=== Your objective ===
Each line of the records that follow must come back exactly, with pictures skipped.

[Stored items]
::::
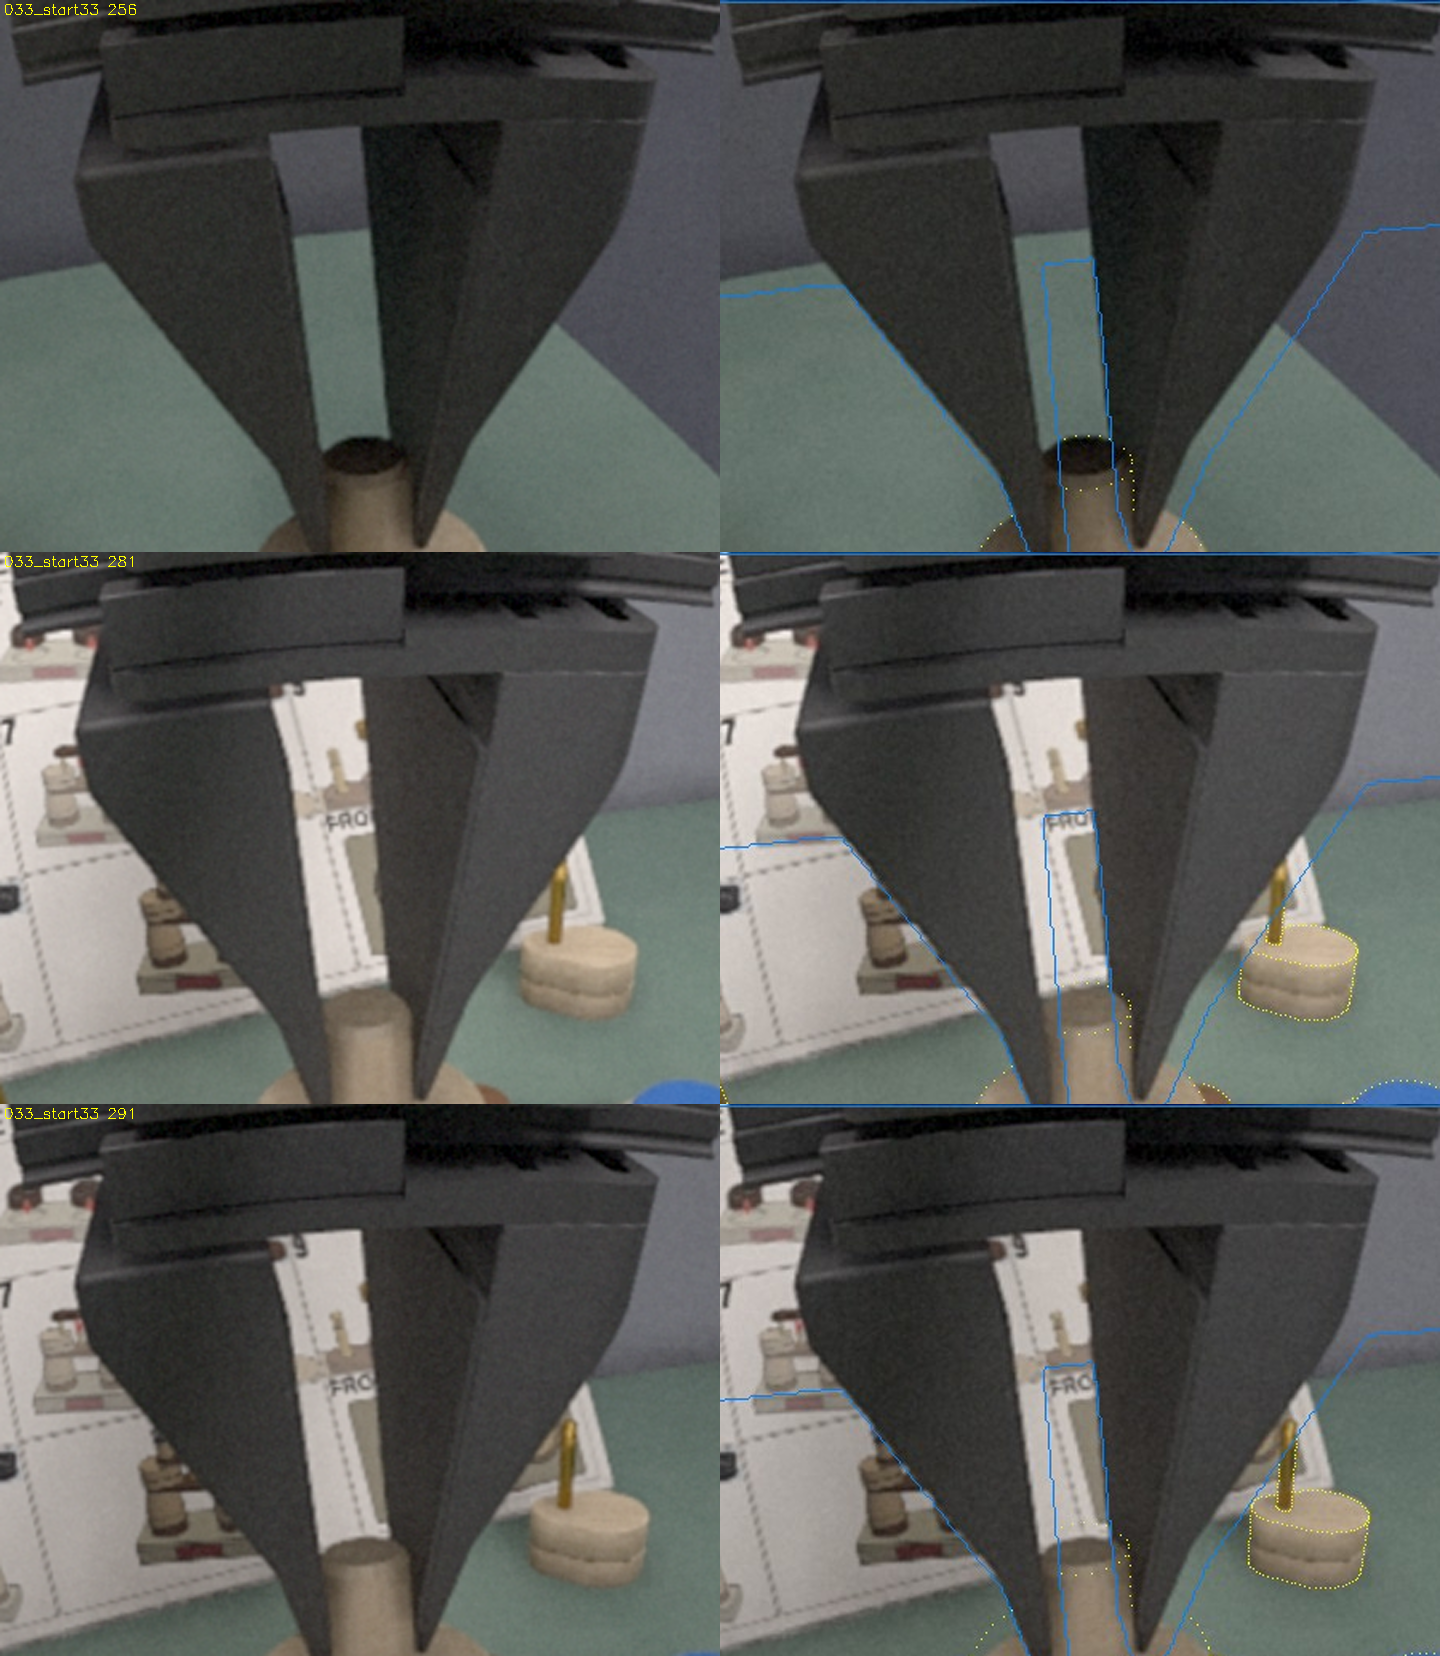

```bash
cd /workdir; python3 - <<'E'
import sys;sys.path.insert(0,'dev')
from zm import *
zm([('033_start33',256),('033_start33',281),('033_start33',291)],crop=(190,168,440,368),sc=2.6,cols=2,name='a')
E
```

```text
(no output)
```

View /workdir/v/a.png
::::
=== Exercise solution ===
```bash
cd /workdir; python3 - <<'E'
import sys;sys.path.insert(0,'dev')
from zm import *
zm([('033_start33',256),('033_start33',281),('033_start33',291)],crop=(190,168,440,368),sc=2.6,cols=2,name='a')
E
```

```text
(no output)
```

View /workdir/v/a.png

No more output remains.